How to Sew a Face Mask

As efforts continue all over the world to put a limit to the spread of COVID-19, government officials have started noticing a critical shortage of Personal Protective Equipment, namely protective gowns, gloves and face masks. For this reason, more caregivers at health network platforms have started instructing their general audience to learn how to sew a face mask.

If you believe you are about to run out of, or have run out of, manufactured face masks, you can always refer to this post for expert-approved instructions on how to sew face masks. However, before we can move onto the step-by-step process of doing so, we’ll list out whatever supplies you will be needing for the task. Here they are:

What You’ll Need to Sew a Face Mask

Tools

  • A needle and thread (you may also use a sewing machine if you have one)
  • A pair of scissors
  • Clips or pins to hold the fabric in place (paper clips and safety pins will also do the job)

Materials

  • At least a 20 x 20 inch cut-out of 100% cotton fabrics (for example from a flat tea towel)
  • 4 strips of cotton fabric cut-outs for your ties, approximately ¾ inches wide and 18 inches long

Or

how to sew a facemask
  • 4 clean and flat shoelaces

Or

  • 2 flat sewing elastics (¼ inch wide) which are about 7 inches long each

1. Gather Your Materials

While choosing the fabric for your face mask, we would advise you to choose wisely. Once you’ve picked a fabric, go ahead and wash it using the warmest setting of your washing machine and then dry it using high heat.

Ideally, tea towels are a better choice than linens or T-shirts. At least that is what Stanford’s Anesthesia Informatics and Media Lab recommends based on the effectiveness of warding off external contaminants in the air around us.

Now, with this fabric all dried up, you should fold it in half and measure it for your cut-out. Next, use your scissor to cut out a rectangle measuring 9.5” x 6.5” to create 2 identical pieces of cloth. This will act as the base of your mask and you can fold and sew each piece of cloth to make a thicker border of your mask.

Next, you will be required to cut 4 strands from the same fabric (or a shoelace) to make your fabric ties or the ties you will use to fasten your mask to your head. These strands should measure 18 inches long and about ¾ inches wide. With that done, you can use the same fold-and-sew sewing pattern to make it more durable and easy to use.

Fold each of these fabrics once (lengthwise) and then tuck any rough edge you can find inside the fold. Next, sew in straight lines along its middle so as to prevent your fabric ties from having any frayed edges.

2. Add the Ties

Now take hold of one of the fabric’s layers and start pinning down the folded ends of fabric ties, facing outside and on all 4 corners. While doing so, make sure that each of the 4 ties points toward the center of the fabric before you can move on.

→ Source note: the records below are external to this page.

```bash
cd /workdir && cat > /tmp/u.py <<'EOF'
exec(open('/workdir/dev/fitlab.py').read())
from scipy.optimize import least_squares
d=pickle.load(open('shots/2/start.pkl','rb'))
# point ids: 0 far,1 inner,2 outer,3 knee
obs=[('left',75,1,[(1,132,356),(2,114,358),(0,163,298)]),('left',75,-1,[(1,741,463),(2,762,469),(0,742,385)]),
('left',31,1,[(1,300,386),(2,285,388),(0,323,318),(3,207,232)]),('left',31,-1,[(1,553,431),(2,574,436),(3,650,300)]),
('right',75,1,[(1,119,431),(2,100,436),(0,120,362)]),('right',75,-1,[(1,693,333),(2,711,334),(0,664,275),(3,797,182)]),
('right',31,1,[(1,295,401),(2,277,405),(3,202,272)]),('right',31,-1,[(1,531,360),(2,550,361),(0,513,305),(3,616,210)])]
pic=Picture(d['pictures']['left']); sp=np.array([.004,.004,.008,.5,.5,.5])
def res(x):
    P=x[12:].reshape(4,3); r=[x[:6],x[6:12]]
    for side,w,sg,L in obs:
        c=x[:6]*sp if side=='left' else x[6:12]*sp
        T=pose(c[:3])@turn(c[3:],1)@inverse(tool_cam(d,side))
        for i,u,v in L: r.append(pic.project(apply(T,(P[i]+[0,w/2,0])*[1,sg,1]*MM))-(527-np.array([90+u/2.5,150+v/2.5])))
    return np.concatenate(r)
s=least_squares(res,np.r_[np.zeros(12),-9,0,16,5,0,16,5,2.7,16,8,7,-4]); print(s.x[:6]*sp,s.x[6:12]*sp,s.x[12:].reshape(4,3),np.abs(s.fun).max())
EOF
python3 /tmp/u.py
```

Some people also choose to use sewing elastic instead of fabric ties, however, you should note that these elastics cannot be bleached. In other words, these ties will make your face mask difficult to clean. In addition to this, any individual who has a latex allergy may be affected by this mask.

However, if you’re going through with sewing elastics, make sure they, too, line up to meet at the center of the fabric, once they have been sewed in.

3. Putting It All Together

Now you will have to take the second layer of the fabric to line up with the first before sewing them together. Make sure that the ‘right’ side of the fabric is facing upright and that you aren’t placing the fabric ties outside the sandwiching layers.

Once the fabric ties are sandwiched between the two cotton layers, you can now pin them down and start stitching them together. Make sure you sew at about ¼ inches above the edges of the mask, and keep removing pins as you sew past them. Now, continue to stitch all the way back to your starting point and try to leave about 1 ½ inches of space after each ‘stab and pull’.

4. Making Staggered Pleats

Now with your mask nearly completed, it is time for you to make those ‘folds’ each face mask seems to come designed with. To do so, turn your face mask so you face where your mouth and nose go, with the fabric ties (or elastics) sticking out – quite like 4 thin legs of a table.

While in this position, try to make staggered horizontal pleats on your mask, as you used to do to make a paper fan in school, or at home. Doing this allows the mask to easily conform to the wearer’s face. After doing this, you can use a couple of pins or clips to secure the pleats in place.

5. Finishing Up

With your pins still holding the pleats in place, stitch around the entire perimeter of the mask as you did in Step 3. Make sure this line of thread is about ¼ inches away from the previous line. Also, be careful while sewing over the pleats in the fabric, because these areas may have gotten a little thick.

With your second round of stitching complete, you can now flip over your handiwork and give yourself a little pat on your back. Not everyone gets it right on their first go.

Our Final Thoughts

Even though you have learned how to sew a face mask at home, you should make sure you keep manufacturing new pairs and not re-using the old ones for more than the advised time period. Also, as per the most recent WHO guidelines, it is advisable to pull the mask away from your face when you need to take it off, instead of pulling it down onto your chin and neck.